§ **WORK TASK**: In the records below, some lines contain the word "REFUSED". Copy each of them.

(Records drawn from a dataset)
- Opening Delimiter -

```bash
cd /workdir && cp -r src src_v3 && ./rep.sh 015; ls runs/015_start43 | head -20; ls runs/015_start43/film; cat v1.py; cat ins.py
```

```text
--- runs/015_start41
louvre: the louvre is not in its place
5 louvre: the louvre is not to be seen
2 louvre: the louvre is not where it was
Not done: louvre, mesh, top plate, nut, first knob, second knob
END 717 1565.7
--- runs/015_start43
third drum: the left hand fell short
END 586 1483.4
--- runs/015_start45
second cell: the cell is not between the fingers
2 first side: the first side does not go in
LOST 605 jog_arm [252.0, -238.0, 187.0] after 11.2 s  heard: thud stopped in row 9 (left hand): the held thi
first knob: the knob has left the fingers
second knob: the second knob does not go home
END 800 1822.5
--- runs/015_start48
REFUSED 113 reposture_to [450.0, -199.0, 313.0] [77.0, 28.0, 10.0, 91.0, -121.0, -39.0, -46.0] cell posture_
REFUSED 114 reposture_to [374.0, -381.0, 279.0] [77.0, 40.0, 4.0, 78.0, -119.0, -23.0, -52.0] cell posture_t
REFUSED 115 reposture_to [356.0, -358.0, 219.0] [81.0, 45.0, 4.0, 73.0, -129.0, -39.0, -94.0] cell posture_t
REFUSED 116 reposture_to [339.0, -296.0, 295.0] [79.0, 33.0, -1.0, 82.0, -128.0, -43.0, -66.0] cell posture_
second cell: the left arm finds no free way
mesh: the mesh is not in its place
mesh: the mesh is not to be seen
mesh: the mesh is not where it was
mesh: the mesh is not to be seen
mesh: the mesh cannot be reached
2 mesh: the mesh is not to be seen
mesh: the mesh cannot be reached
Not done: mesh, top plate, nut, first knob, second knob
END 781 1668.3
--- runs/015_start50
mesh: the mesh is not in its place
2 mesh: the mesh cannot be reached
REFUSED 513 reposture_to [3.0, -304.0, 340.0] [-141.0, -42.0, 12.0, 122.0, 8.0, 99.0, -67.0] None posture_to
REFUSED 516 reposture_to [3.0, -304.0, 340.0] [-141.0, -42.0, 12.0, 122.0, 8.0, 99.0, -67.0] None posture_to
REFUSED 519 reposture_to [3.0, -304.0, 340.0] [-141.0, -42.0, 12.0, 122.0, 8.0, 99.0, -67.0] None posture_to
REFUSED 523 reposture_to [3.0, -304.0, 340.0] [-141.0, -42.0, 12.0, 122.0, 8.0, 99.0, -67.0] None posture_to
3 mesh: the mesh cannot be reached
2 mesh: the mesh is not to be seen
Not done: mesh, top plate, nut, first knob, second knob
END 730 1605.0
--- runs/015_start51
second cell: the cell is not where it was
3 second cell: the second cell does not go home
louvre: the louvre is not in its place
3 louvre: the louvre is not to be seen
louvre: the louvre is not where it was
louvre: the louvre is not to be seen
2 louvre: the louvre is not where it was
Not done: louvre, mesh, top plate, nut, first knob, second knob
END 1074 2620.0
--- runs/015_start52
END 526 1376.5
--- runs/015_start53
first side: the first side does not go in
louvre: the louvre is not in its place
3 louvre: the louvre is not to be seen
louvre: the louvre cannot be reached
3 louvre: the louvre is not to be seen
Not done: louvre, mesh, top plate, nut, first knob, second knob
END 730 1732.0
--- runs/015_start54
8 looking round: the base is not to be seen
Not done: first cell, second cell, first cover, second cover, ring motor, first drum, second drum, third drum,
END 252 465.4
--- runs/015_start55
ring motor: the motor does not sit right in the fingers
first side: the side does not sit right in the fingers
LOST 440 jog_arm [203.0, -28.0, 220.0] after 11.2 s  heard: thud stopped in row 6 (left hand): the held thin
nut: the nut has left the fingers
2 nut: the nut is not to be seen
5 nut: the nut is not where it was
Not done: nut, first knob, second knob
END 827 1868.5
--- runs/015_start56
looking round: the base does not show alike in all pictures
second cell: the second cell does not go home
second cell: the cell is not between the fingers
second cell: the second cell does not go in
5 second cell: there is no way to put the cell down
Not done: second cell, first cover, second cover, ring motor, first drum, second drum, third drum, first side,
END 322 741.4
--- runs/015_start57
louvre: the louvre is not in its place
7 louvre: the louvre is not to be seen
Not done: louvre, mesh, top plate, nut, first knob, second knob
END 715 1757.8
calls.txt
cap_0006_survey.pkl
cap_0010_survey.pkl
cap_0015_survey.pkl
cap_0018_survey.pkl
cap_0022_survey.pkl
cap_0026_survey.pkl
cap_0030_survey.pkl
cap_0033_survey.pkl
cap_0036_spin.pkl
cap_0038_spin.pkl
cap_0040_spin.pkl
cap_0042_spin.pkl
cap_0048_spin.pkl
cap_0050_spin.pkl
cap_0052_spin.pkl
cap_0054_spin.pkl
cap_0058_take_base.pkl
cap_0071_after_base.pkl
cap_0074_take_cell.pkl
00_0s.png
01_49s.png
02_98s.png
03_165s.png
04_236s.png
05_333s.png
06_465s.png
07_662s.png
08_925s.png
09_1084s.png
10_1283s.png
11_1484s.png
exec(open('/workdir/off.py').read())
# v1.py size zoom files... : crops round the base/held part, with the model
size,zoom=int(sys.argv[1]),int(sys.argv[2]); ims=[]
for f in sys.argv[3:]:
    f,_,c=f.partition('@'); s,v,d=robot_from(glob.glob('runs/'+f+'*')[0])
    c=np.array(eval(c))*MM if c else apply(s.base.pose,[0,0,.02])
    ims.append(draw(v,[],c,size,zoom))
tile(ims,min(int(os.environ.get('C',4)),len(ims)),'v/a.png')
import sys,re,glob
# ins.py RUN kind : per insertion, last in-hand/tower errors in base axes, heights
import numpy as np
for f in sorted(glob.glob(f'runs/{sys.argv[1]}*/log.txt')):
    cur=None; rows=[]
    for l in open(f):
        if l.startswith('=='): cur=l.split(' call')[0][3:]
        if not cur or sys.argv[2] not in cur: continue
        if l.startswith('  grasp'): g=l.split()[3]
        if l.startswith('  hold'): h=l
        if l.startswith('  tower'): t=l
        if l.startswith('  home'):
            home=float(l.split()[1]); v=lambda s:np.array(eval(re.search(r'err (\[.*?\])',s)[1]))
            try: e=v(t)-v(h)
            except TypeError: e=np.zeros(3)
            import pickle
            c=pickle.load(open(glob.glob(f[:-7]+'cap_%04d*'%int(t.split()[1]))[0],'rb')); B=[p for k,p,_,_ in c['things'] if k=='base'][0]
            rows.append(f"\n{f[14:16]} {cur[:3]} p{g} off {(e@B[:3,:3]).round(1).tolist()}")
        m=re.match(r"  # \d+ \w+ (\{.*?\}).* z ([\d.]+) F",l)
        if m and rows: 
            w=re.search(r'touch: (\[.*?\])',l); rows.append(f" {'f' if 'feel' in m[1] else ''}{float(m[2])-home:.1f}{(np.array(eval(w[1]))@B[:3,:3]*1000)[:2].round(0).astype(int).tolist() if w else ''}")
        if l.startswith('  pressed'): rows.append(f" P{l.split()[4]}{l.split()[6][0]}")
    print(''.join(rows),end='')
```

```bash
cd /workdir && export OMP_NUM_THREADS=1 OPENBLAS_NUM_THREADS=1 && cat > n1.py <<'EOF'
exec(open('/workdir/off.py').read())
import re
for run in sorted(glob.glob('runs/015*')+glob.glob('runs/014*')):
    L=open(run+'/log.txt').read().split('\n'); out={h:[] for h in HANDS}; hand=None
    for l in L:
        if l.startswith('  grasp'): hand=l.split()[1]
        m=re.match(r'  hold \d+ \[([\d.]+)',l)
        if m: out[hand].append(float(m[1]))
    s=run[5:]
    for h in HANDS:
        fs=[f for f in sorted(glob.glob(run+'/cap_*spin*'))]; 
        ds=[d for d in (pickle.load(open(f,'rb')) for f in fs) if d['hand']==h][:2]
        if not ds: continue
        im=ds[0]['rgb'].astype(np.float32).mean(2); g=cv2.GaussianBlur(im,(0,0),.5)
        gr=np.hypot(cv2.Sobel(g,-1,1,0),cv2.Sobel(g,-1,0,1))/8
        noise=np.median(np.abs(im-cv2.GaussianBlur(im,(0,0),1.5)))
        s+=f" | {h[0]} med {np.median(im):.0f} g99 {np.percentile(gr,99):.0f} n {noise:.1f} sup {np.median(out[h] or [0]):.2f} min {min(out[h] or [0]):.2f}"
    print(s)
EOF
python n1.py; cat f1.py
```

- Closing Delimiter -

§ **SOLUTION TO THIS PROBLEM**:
REFUSED 113 reposture_to [450.0, -199.0, 313.0] [77.0, 28.0, 10.0, 91.0, -121.0, -39.0, -46.0] cell posture_
REFUSED 114 reposture_to [374.0, -381.0, 279.0] [77.0, 40.0, 4.0, 78.0, -119.0, -23.0, -52.0] cell posture_t
REFUSED 115 reposture_to [356.0, -358.0, 219.0] [81.0, 45.0, 4.0, 73.0, -129.0, -39.0, -94.0] cell posture_t
REFUSED 116 reposture_to [339.0, -296.0, 295.0] [79.0, 33.0, -1.0, 82.0, -128.0, -43.0, -66.0] cell posture_
REFUSED 513 reposture_to [3.0, -304.0, 340.0] [-141.0, -42.0, 12.0, 122.0, 8.0, 99.0, -67.0] None posture_to
REFUSED 516 reposture_to [3.0, -304.0, 340.0] [-141.0, -42.0, 12.0, 122.0, 8.0, 99.0, -67.0] None posture_to
REFUSED 519 reposture_to [3.0, -304.0, 340.0] [-141.0, -42.0, 12.0, 122.0, 8.0, 99.0, -67.0] None posture_to
REFUSED 523 reposture_to [3.0, -304.0, 340.0] [-141.0, -42.0, 12.0, 122.0, 8.0, 99.0, -67.0] None posture_to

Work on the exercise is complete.